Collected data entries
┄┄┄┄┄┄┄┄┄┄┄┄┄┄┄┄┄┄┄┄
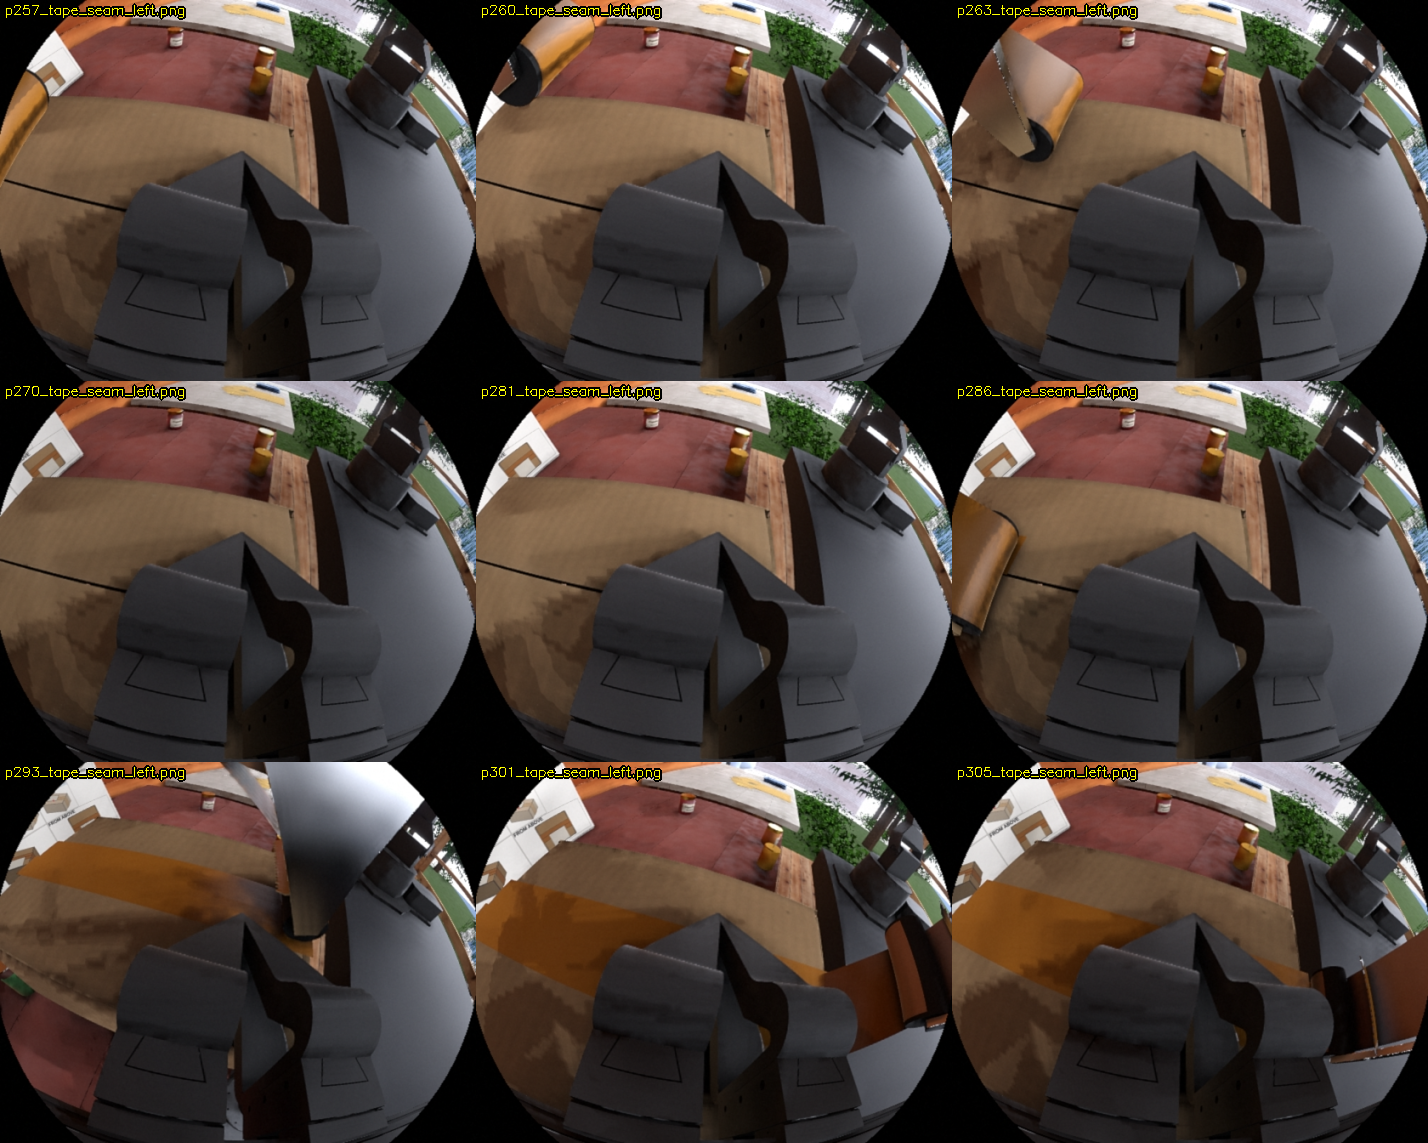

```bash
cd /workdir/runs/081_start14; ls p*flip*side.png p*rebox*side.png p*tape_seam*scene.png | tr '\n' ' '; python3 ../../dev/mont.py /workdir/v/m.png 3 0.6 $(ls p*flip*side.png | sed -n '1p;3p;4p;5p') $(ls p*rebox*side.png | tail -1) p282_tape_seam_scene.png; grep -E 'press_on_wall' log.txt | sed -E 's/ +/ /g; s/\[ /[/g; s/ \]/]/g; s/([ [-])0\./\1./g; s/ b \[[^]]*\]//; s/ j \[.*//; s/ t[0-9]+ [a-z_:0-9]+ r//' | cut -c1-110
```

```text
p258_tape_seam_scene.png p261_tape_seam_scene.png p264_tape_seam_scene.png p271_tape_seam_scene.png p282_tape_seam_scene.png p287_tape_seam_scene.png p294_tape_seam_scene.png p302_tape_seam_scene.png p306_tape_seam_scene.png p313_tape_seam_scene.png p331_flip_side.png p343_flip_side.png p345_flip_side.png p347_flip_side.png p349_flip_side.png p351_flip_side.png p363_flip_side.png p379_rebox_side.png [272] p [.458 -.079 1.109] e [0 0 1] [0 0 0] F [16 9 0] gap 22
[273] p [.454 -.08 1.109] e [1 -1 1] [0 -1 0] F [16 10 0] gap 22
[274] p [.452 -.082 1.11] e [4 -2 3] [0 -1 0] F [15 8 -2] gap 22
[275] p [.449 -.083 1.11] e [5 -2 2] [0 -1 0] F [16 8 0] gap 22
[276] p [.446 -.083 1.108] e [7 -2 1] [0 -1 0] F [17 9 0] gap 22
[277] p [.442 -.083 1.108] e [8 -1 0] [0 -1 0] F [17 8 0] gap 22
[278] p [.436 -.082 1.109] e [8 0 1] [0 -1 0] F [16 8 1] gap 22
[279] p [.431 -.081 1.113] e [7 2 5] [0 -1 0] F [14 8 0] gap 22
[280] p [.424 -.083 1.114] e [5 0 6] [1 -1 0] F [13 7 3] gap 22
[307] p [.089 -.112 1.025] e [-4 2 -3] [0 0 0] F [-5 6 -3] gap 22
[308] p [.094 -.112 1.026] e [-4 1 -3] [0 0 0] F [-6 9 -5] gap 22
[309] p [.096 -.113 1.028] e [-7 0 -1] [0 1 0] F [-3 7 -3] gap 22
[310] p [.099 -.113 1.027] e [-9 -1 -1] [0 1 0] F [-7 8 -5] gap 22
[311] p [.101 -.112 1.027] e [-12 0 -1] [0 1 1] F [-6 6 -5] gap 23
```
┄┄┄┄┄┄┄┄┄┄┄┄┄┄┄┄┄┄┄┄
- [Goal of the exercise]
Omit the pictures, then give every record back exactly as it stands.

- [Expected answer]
```bash
cd /workdir/runs/081_start14; ls p*flip*side.png p*rebox*side.png p*tape_seam*scene.png | tr '\n' ' '; python3 ../../dev/mont.py /workdir/v/m.png 3 0.6 $(ls p*flip*side.png | sed -n '1p;3p;4p;5p') $(ls p*rebox*side.png | tail -1) p282_tape_seam_scene.png; grep -E 'press_on_wall' log.txt | sed -E 's/ +/ /g; s/\[ /[/g; s/ \]/]/g; s/([ [-])0\./\1./g; s/ b \[[^]]*\]//; s/ j \[.*//; s/ t[0-9]+ [a-z_:0-9]+ r//' | cut -c1-110
```

```text
p258_tape_seam_scene.png p261_tape_seam_scene.png p264_tape_seam_scene.png p271_tape_seam_scene.png p282_tape_seam_scene.png p287_tape_seam_scene.png p294_tape_seam_scene.png p302_tape_seam_scene.png p306_tape_seam_scene.png p313_tape_seam_scene.png p331_flip_side.png p343_flip_side.png p345_flip_side.png p347_flip_side.png p349_flip_side.png p351_flip_side.png p363_flip_side.png p379_rebox_side.png [272] p [.458 -.079 1.109] e [0 0 1] [0 0 0] F [16 9 0] gap 22
[273] p [.454 -.08 1.109] e [1 -1 1] [0 -1 0] F [16 10 0] gap 22
[274] p [.452 -.082 1.11] e [4 -2 3] [0 -1 0] F [15 8 -2] gap 22
[275] p [.449 -.083 1.11] e [5 -2 2] [0 -1 0] F [16 8 0] gap 22
[276] p [.446 -.083 1.108] e [7 -2 1] [0 -1 0] F [17 9 0] gap 22
[277] p [.442 -.083 1.108] e [8 -1 0] [0 -1 0] F [17 8 0] gap 22
[278] p [.436 -.082 1.109] e [8 0 1] [0 -1 0] F [16 8 1] gap 22
[279] p [.431 -.081 1.113] e [7 2 5] [0 -1 0] F [14 8 0] gap 22
[280] p [.424 -.083 1.114] e [5 0 6] [1 -1 0] F [13 7 3] gap 22
[307] p [.089 -.112 1.025] e [-4 2 -3] [0 0 0] F [-5 6 -3] gap 22
[308] p [.094 -.112 1.026] e [-4 1 -3] [0 0 0] F [-6 9 -5] gap 22
[309] p [.096 -.113 1.028] e [-7 0 -1] [0 1 0] F [-3 7 -3] gap 22
[310] p [.099 -.113 1.027] e [-9 -1 -1] [0 1 0] F [-7 8 -5] gap 22
[311] p [.101 -.112 1.027] e [-12 0 -1] [0 1 1] F [-6 6 -5] gap 23
```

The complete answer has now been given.